Quand on entre dans le milieu du numérique – versant social – les mots médiation, lien social, autonomisation ou dématérialisation reviennent sans cesse. Des petits e fleurissent comme préfixes de la modernité ; e-administration, e-inclusion, e-learning. Mais le mot pivot, celui sur lequel repose la mission cruciale de tous les acteurs du secteur, c’est l’illectronisme.
 
Illectroquoi ??? Word le souligne en rouge car il ne le reconnaît pas, mais votre père baby-boomer ou votre cousine de quinze ans écarquillent les yeux de la même manière, car eux non plus ne voient pas de quoi vous parlez.
 
Quand un problème de société porte un nom que tout le monde ignore, c’est assez symptomatique de la manière dont cette même société décide de s’en saisir.
 
L’illectronisme, contraction d’illettrisme et d’électronique, c’est tout simplement l’illettrisme en matière d’informatique, de numérique. Loin d’être anecdotique, il concernerait un quart des français. Difficile à cerner, ce que l’on appelle la fracture numérique ne touche pas que les seniors ou les personnes illettrées. Des citoyens de tout âge se retrouvent en situation de précarité, de dépendance, de grande détresse face au monde digital, et leur nombre s’accroît avec le tout dématérialisé. Certains, isolés ou mal orientés, ont pu perdre leurs droits au chômage, au RSA ou à la CAF faute de savoir renseigner leurs ressources sur les plateformes en ligne.

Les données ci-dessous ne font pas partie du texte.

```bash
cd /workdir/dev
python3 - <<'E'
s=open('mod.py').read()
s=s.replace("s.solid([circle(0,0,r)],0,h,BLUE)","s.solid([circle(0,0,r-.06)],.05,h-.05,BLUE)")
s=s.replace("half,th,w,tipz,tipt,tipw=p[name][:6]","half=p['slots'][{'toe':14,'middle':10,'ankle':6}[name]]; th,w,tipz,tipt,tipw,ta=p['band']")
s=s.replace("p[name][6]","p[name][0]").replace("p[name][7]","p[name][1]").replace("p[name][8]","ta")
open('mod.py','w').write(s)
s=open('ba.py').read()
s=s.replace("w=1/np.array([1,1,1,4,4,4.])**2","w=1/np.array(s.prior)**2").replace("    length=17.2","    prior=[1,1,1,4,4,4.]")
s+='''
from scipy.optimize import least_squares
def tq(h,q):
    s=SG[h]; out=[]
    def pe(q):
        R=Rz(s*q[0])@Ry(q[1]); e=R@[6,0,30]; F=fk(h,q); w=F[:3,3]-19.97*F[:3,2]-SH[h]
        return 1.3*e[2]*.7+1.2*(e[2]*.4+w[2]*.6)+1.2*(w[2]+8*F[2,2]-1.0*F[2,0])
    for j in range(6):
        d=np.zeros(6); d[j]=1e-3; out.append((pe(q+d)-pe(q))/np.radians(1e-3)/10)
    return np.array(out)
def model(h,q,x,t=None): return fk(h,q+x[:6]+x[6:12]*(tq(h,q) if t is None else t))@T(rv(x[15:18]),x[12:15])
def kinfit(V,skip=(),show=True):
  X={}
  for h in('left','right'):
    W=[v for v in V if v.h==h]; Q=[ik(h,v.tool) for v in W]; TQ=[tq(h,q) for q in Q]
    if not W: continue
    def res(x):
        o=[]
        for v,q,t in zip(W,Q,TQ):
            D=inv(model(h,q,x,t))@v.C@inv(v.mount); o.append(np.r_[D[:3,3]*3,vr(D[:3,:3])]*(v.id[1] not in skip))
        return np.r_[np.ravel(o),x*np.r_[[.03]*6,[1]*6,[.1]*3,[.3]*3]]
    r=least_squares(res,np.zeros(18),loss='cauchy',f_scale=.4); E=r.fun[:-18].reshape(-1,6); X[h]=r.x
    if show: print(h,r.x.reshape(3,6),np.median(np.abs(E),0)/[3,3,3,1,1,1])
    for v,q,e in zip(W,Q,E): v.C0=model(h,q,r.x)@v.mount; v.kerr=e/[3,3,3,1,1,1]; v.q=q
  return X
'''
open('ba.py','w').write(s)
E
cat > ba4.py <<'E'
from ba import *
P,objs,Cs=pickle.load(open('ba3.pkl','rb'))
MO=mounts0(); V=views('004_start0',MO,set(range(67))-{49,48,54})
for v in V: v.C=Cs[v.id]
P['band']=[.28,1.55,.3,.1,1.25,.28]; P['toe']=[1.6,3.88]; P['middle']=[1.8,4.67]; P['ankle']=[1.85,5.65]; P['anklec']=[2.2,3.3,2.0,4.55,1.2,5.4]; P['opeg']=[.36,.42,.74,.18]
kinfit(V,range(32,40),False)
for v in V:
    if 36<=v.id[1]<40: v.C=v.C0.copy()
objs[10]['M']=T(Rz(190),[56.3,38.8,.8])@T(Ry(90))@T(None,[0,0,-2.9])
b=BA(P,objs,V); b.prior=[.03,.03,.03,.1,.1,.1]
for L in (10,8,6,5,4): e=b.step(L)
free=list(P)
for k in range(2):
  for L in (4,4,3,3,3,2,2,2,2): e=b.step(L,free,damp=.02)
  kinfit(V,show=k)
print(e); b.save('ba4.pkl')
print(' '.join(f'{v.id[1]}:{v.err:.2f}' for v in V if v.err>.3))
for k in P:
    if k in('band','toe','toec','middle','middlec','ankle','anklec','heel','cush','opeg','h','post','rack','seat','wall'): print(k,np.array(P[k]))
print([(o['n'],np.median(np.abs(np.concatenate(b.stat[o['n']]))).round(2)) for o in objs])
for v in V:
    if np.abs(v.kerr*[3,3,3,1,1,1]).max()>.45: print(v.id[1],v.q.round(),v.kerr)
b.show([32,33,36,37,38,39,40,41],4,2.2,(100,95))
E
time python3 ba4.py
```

Les écrivains publics à vocation sociale voient affluer un nouveau public, sans pour autant disposer du personnel suffisant ni suffisamment formé aux nouvelles technologies. De l’autre côté, les médiateurs numériques sont sollicités pour effectuer des démarches administratives dont la responsabilité et le caractère confidentiel dépassent leurs attributions, voire leur vocation. En fait, c’est tout le champ social qui se retrouve submergé par le même problème : faute d’équipement, faute de transmission, faute de transition et de personnel déployé, un quart de la population (estimée) se retrouve abandonnée ou entre les mains des autres pour effectuer les démarches les plus élémentaires.

Quand on squatte les cafés de la médiation et autres journées dédiées aux questions numériques et sociales, on entend des récits stupéfiants. « On anime des ateliers savoirs de base, où on apprend aux gens à faire une majuscule, à envoyer un mail. On a parfois imprimé des claviers sur papier, pour qu’ils s’entraînent avant, sans pression. On a eu des départs en pleurs. Des parents qui découvrent la scolarité de leurs enfants parce que les notes ne sont désormais accessibles que sur Internet. On a dit à ces gens qu’ils avaient raté le tournant du numérique, donc ils pensent que c’est trop tard. » rapporte par exemple Mathilde, une médiatrice.  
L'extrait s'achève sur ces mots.